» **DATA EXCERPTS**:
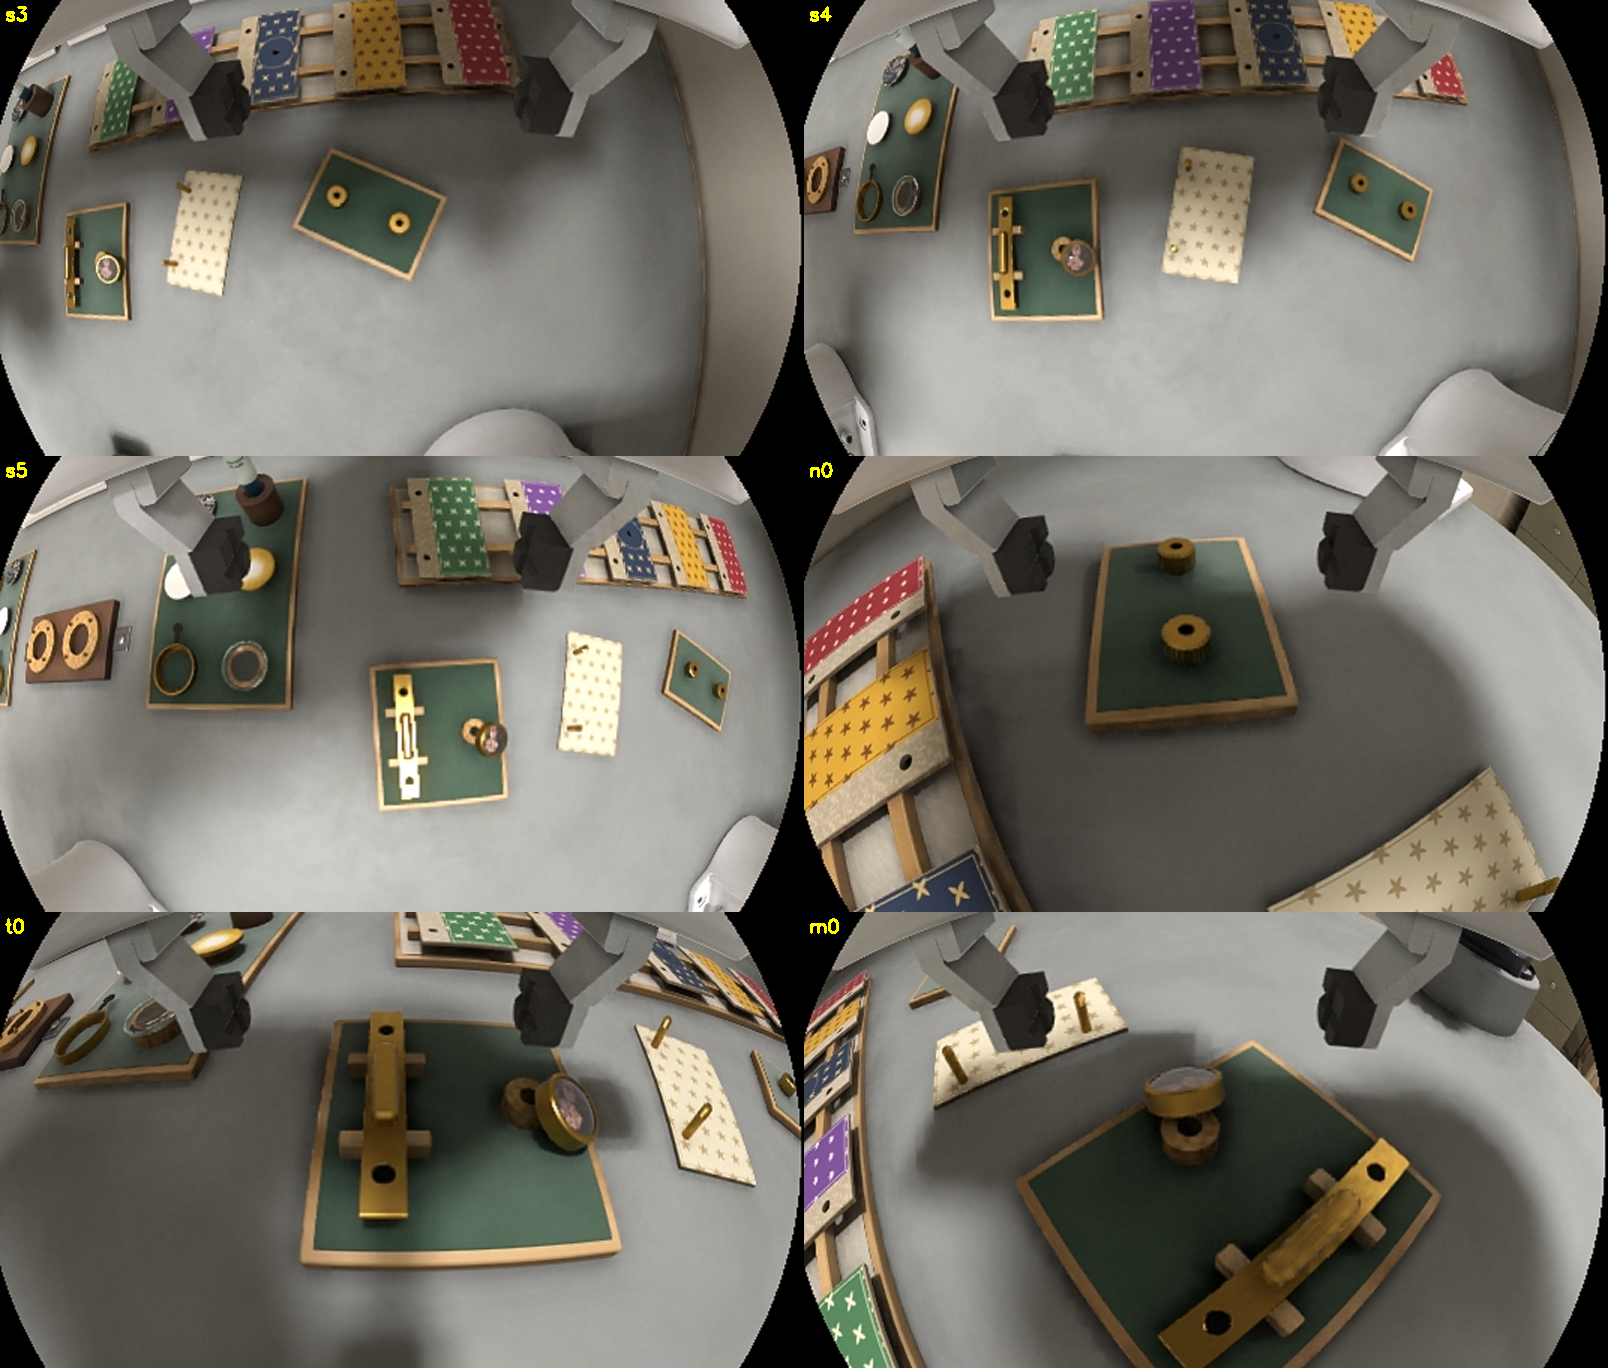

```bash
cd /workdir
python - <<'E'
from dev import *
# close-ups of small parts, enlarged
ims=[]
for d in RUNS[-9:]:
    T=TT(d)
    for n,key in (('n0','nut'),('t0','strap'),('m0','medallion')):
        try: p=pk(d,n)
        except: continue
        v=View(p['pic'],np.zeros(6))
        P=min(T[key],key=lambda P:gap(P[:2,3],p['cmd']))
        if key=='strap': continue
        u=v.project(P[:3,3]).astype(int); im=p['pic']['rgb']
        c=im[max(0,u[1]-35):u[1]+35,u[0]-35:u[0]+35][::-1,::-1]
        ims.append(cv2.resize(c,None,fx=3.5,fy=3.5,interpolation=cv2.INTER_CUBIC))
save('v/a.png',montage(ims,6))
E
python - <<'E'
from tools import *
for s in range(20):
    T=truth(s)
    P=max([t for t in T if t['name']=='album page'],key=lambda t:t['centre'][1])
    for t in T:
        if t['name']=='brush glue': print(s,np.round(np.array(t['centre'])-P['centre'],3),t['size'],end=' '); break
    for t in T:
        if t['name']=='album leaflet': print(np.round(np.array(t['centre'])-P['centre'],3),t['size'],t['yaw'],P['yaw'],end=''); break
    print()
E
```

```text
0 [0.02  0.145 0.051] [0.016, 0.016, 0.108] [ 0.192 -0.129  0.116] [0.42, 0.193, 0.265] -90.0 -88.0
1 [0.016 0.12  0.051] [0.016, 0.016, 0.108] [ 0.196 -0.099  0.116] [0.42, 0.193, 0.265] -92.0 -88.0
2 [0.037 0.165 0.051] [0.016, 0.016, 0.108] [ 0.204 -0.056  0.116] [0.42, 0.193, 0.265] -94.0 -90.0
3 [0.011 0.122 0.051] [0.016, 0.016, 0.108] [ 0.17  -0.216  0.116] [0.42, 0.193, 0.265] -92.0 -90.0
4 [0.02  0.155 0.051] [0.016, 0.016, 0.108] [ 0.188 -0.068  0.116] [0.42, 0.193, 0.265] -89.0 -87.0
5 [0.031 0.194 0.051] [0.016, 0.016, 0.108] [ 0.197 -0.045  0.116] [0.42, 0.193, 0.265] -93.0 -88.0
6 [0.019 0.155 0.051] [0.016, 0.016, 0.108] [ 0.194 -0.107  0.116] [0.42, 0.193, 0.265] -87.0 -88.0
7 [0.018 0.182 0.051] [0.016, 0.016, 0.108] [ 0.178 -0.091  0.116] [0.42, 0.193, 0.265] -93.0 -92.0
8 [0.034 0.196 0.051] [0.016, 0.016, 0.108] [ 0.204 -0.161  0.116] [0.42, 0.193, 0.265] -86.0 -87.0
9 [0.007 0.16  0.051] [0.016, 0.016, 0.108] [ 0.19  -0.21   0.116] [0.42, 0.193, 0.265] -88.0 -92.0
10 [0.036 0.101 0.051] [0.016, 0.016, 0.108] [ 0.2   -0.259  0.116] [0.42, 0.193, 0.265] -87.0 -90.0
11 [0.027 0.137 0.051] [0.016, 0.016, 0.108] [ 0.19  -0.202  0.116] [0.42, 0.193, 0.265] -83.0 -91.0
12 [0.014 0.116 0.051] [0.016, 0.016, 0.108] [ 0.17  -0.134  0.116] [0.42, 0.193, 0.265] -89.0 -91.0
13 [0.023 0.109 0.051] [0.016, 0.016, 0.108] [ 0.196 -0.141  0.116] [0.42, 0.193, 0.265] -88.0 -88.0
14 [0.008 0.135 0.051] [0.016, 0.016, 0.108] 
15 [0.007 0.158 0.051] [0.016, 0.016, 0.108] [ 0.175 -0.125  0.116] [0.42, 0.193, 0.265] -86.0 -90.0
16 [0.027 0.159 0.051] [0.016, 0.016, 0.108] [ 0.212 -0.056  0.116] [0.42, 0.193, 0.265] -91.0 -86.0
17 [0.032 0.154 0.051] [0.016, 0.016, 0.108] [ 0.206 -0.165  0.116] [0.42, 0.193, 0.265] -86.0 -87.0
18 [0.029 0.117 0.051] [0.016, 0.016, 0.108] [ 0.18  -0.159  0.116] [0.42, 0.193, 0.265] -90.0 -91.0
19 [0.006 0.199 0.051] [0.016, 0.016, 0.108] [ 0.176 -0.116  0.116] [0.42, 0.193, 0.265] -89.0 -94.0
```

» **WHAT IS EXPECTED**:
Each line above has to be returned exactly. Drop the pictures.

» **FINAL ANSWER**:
```bash
cd /workdir
python - <<'E'
from dev import *
# close-ups of small parts, enlarged
ims=[]
for d in RUNS[-9:]:
    T=TT(d)
    for n,key in (('n0','nut'),('t0','strap'),('m0','medallion')):
        try: p=pk(d,n)
        except: continue
        v=View(p['pic'],np.zeros(6))
        P=min(T[key],key=lambda P:gap(P[:2,3],p['cmd']))
        if key=='strap': continue
        u=v.project(P[:3,3]).astype(int); im=p['pic']['rgb']
        c=im[max(0,u[1]-35):u[1]+35,u[0]-35:u[0]+35][::-1,::-1]
        ims.append(cv2.resize(c,None,fx=3.5,fy=3.5,interpolation=cv2.INTER_CUBIC))
save('v/a.png',montage(ims,6))
E
python - <<'E'
from tools import *
for s in range(20):
    T=truth(s)
    P=max([t for t in T if t['name']=='album page'],key=lambda t:t['centre'][1])
    for t in T:
        if t['name']=='brush glue': print(s,np.round(np.array(t['centre'])-P['centre'],3),t['size'],end=' '); break
    for t in T:
        if t['name']=='album leaflet': print(np.round(np.array(t['centre'])-P['centre'],3),t['size'],t['yaw'],P['yaw'],end=''); break
    print()
E
```

```text
0 [0.02  0.145 0.051] [0.016, 0.016, 0.108] [ 0.192 -0.129  0.116] [0.42, 0.193, 0.265] -90.0 -88.0
1 [0.016 0.12  0.051] [0.016, 0.016, 0.108] [ 0.196 -0.099  0.116] [0.42, 0.193, 0.265] -92.0 -88.0
2 [0.037 0.165 0.051] [0.016, 0.016, 0.108] [ 0.204 -0.056  0.116] [0.42, 0.193, 0.265] -94.0 -90.0
3 [0.011 0.122 0.051] [0.016, 0.016, 0.108] [ 0.17  -0.216  0.116] [0.42, 0.193, 0.265] -92.0 -90.0
4 [0.02  0.155 0.051] [0.016, 0.016, 0.108] [ 0.188 -0.068  0.116] [0.42, 0.193, 0.265] -89.0 -87.0
5 [0.031 0.194 0.051] [0.016, 0.016, 0.108] [ 0.197 -0.045  0.116] [0.42, 0.193, 0.265] -93.0 -88.0
6 [0.019 0.155 0.051] [0.016, 0.016, 0.108] [ 0.194 -0.107  0.116] [0.42, 0.193, 0.265] -87.0 -88.0
7 [0.018 0.182 0.051] [0.016, 0.016, 0.108] [ 0.178 -0.091  0.116] [0.42, 0.193, 0.265] -93.0 -92.0
8 [0.034 0.196 0.051] [0.016, 0.016, 0.108] [ 0.204 -0.161  0.116] [0.42, 0.193, 0.265] -86.0 -87.0
9 [0.007 0.16  0.051] [0.016, 0.016, 0.108] [ 0.19  -0.21   0.116] [0.42, 0.193, 0.265] -88.0 -92.0
10 [0.036 0.101 0.051] [0.016, 0.016, 0.108] [ 0.2   -0.259  0.116] [0.42, 0.193, 0.265] -87.0 -90.0
11 [0.027 0.137 0.051] [0.016, 0.016, 0.108] [ 0.19  -0.202  0.116] [0.42, 0.193, 0.265] -83.0 -91.0
12 [0.014 0.116 0.051] [0.016, 0.016, 0.108] [ 0.17  -0.134  0.116] [0.42, 0.193, 0.265] -89.0 -91.0
13 [0.023 0.109 0.051] [0.016, 0.016, 0.108] [ 0.196 -0.141  0.116] [0.42, 0.193, 0.265] -88.0 -88.0
14 [0.008 0.135 0.051] [0.016, 0.016, 0.108] 
15 [0.007 0.158 0.051] [0.016, 0.016, 0.108] [ 0.175 -0.125  0.116] [0.42, 0.193, 0.265] -86.0 -90.0
16 [0.027 0.159 0.051] [0.016, 0.016, 0.108] [ 0.212 -0.056  0.116] [0.42, 0.193, 0.265] -91.0 -86.0
17 [0.032 0.154 0.051] [0.016, 0.016, 0.108] [ 0.206 -0.165  0.116] [0.42, 0.193, 0.265] -86.0 -87.0
18 [0.029 0.117 0.051] [0.016, 0.016, 0.108] [ 0.18  -0.159  0.116] [0.42, 0.193, 0.265] -90.0 -91.0
19 [0.006 0.199 0.051] [0.016, 0.016, 0.108] [ 0.176 -0.116  0.116] [0.42, 0.193, 0.265] -89.0 -94.0
```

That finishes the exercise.